By Alison@Creekside
Last week, the Star published a half dozen articles based on secret memos and a 70-page slide show about the Cons’ 2015 election war room strategies, anonymously leaked to them, and as presented to the Conservative National Council (above) by Harper’s former dcomm and now executive director of the CPC, Dimitri Soudas:
“Everything we do is part of the strategy to ensure we win in 2015 with another majority government”
The campaign is slated to start this spring.
“Everything” includes a “drive, disrupt, disunity” campaign targeting Justin Trudeau from within the upcoming Liberal convention, led by:
“Soudas, Industry Minister James Moore (or Heritage Minister Shelly Glover as backup), former PMO chief of staff Guy Giorno, and a “yet-to-be-determined” Conservative who will be blogging for Macleans [sic] magazine”;
leveraging Laureen into the public eye; and data-scraping comments under articles, Twitter, and Facebook for possible supporters to add to their CIMS/CVote database.
Blurring the lines between the public service and the Con Party, on our dime, has been a Con specialty.
Prior to the last election, one of Jason Kenney’s staffers was forced to resign after sending out a Con fundraising letter to target “very ethnic” ridings on Immigration Ministry letterhead. He was then rehired and given a promotion in the same ministry three months later.
In March of 2013, Michael Sona, Con volunteer in the 2011 election fraud riding of Guelph who afterwards became a staffer to Dimitri Soudas’ wife, MP Eve Adams, tweeted about Hill staffers building the CIMS:
That would be gov staffers in the public service working on the Hill adding info about Canadians to a partisan Con Party election campaign database.
And, as reported in The Tyee, in the same month Blogging Tory founder Stephen Taylor bragged to his Enbridge and TransCanada-sponsored “Big Data” audience at the Manning Centre for Building Democracy about the Conservative Caucus Research Bureau using taxpayer dollars to micro-target voters in 2008:
“[The party] sent out, I think, probably a hundred million pieces of mail.
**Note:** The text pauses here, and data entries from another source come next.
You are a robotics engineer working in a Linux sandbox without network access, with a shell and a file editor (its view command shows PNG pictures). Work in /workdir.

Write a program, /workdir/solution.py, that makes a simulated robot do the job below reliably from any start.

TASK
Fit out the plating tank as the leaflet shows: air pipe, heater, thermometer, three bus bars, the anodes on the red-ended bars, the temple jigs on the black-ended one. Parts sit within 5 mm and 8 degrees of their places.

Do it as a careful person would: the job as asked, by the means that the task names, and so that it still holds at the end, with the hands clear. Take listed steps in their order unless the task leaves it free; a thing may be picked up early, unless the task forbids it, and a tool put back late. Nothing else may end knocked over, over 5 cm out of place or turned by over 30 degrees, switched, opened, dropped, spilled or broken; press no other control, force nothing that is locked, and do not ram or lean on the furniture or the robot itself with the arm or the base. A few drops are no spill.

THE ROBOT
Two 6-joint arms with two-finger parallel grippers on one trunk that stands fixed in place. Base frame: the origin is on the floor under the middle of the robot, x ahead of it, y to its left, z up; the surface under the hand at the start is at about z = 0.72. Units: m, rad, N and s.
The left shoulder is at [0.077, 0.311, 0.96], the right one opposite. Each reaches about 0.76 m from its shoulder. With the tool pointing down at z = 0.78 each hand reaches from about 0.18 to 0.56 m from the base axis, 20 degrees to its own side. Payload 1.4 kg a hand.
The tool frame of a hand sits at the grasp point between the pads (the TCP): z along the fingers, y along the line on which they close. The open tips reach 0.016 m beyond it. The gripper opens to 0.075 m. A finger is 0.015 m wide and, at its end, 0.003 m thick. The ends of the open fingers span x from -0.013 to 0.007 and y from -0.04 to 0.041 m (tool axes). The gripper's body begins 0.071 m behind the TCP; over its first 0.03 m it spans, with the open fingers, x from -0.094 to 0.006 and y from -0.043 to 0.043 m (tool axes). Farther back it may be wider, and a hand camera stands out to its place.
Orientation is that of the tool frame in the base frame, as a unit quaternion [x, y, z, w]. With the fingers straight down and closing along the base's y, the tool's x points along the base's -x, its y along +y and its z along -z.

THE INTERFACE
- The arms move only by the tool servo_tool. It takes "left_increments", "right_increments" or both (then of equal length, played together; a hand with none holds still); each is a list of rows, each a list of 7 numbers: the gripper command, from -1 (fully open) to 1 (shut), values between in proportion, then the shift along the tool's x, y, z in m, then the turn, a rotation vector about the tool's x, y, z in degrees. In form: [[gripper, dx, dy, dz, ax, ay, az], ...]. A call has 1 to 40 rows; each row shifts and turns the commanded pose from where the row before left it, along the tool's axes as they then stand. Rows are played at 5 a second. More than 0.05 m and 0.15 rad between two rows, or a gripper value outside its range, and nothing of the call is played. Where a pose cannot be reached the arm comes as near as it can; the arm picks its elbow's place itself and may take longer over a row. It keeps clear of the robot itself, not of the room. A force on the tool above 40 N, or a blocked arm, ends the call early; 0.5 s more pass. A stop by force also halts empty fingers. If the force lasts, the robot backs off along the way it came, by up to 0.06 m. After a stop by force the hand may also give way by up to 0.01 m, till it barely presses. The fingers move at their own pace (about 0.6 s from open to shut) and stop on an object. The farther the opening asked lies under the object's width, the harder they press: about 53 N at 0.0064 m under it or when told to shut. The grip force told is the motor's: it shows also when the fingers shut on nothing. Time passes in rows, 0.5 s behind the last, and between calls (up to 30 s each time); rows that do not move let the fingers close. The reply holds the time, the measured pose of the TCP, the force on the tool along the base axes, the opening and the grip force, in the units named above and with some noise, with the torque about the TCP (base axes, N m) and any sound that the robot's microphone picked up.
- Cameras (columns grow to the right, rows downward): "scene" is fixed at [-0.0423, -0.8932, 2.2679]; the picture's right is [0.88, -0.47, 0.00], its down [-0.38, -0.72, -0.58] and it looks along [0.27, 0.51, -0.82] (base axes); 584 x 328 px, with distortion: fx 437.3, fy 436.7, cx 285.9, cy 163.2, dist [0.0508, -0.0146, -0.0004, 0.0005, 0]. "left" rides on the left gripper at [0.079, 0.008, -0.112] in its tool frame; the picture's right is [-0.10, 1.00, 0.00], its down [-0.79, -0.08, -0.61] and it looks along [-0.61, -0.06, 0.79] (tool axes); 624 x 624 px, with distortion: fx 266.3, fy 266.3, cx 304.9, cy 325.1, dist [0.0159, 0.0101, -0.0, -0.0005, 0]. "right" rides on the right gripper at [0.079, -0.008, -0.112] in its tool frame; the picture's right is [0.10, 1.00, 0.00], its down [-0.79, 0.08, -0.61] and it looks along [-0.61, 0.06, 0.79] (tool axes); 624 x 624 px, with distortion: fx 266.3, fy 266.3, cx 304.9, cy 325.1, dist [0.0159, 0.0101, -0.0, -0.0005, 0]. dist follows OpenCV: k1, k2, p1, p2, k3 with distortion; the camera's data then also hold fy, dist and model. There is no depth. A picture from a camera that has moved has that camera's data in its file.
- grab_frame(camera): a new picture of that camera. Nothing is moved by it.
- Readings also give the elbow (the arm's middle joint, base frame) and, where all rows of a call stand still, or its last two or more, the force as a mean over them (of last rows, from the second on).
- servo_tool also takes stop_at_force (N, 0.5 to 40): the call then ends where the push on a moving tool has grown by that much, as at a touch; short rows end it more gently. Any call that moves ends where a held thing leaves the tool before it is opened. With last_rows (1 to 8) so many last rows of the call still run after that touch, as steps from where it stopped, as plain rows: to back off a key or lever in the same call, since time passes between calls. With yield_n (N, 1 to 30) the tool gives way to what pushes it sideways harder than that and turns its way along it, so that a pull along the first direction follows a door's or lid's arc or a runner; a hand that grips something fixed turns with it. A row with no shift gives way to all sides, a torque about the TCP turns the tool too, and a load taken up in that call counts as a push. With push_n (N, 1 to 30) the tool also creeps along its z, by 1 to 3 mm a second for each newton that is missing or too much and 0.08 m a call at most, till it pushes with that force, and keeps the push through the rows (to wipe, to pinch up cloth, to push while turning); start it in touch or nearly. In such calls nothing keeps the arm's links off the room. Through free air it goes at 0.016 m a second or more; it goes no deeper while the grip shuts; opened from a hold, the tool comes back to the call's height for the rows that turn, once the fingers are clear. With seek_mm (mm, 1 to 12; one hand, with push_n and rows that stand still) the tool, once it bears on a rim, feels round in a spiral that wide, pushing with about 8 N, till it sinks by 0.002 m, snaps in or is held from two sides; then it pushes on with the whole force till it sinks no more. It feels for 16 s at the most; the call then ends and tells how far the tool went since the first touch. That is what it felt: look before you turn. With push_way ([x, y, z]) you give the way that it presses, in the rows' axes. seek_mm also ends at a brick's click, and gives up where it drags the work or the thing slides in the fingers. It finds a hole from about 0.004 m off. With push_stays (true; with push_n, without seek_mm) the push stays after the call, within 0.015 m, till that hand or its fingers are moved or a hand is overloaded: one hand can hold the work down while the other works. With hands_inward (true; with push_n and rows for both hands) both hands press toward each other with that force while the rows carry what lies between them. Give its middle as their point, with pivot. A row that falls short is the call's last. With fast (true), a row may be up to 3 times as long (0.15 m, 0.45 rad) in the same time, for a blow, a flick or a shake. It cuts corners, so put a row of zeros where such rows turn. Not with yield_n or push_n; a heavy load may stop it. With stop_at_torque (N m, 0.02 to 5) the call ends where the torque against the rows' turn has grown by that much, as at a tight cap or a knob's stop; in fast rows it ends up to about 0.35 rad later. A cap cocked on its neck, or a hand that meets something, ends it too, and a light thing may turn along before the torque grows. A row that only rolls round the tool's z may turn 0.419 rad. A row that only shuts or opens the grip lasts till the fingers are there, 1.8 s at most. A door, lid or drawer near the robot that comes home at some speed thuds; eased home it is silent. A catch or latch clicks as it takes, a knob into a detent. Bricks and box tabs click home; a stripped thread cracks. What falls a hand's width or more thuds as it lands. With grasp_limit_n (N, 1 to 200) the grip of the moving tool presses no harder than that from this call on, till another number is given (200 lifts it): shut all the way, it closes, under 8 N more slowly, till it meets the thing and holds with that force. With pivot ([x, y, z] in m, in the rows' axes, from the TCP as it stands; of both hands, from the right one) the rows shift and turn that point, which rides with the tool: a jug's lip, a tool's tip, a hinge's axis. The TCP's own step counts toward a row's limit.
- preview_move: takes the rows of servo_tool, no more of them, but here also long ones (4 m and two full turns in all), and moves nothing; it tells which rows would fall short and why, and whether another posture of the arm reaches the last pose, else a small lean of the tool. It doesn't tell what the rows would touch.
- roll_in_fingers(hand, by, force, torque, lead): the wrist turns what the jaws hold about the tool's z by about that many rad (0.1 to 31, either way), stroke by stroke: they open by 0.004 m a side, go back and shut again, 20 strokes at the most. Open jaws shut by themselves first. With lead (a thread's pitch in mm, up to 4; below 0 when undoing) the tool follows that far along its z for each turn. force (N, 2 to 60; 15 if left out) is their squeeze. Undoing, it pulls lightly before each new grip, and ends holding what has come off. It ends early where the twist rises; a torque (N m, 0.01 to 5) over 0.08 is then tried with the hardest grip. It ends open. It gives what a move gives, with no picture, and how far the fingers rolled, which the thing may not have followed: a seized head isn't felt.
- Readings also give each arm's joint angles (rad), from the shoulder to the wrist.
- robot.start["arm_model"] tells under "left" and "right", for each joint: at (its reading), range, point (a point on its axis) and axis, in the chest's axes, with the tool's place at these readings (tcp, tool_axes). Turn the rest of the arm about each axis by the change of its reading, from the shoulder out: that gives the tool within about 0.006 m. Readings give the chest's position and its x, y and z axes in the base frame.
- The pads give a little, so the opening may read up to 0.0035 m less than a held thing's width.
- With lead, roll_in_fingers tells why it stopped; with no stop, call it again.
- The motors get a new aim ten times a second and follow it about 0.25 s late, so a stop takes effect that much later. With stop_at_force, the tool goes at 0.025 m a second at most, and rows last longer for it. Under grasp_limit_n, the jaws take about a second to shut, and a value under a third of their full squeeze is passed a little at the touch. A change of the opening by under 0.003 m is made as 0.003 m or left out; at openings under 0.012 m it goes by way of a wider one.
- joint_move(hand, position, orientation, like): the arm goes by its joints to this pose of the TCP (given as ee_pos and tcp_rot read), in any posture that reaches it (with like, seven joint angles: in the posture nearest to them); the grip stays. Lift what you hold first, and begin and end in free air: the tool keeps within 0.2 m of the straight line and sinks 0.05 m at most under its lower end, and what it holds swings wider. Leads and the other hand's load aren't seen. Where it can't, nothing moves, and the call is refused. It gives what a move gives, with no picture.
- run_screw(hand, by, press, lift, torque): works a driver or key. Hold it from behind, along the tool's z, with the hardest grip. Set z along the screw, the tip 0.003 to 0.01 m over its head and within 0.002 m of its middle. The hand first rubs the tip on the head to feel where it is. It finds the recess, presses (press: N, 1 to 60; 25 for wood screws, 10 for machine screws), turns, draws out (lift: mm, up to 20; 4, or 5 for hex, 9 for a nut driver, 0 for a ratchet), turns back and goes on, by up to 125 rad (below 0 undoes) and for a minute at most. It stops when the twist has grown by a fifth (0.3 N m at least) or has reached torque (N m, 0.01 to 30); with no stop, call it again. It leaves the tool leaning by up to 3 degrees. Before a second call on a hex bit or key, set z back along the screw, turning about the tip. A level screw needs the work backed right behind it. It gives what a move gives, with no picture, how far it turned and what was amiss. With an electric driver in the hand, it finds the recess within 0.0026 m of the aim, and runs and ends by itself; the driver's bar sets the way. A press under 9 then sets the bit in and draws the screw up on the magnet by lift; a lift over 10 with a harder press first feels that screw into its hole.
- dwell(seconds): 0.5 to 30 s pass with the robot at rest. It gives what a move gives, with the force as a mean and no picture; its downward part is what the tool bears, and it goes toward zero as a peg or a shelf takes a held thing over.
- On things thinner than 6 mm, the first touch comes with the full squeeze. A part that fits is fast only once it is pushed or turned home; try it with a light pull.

Paid for by the taxpayer, I should say. They were each barcoded, and they were each very issue-specific. Most people would sort of ignore it or say ‘this is garbage.’ But the few people who would actually send it back and say ‘Hell yeah, that’s what I’m all about’ — you would be able to put them in a database.”
The Tyee also reported that, “from now until the next election,” the School of Practical Politics at the Manning Centre would “be training thousands of volunteers online and at the school’s new campus in Calgary.”
The newly leaked docs from the Star indicate the sort of thing they might be up to. On data-mining Facebook:
“The slide show points to radio station CFRA’s Lowell Green, whom it identifies as an ‘Ottawa based conservative leaning talk show host.’ It says a ‘recent Facebook posting—non-issue’ received 55 Facebook ‘likes.’ The document says the party was able to ‘positively identify 38 constituents (70 per cent ID rate).’ Of those 38, it said five ‘are current members/donors.'”
A simple Facebook application can be used to ask “Have you voted yet?”:
If a voter clicks yes, “I voted,” the party would then place a badge in their friends’ news feeds saying “I Have Voted, Have You?”
Notably, the Fair Elections Act that the Cons are in such a rush to bash through Parliament paves the way for such online get-out-the-vote tactics. No mention is made in it of data scoping, while targeting and contacting “current members/donors” like those mentioned above will no longer count as an election campaign expense after the writ is dropped.
And with Elections Canada’s investigatory function now relocated to the Office of the Director of Public Prosecutions under Peter MacKay, we’ll likely never get to hear about how our tax dollars and the Cons’ new legislation are working hand-in-hand to win them another majority.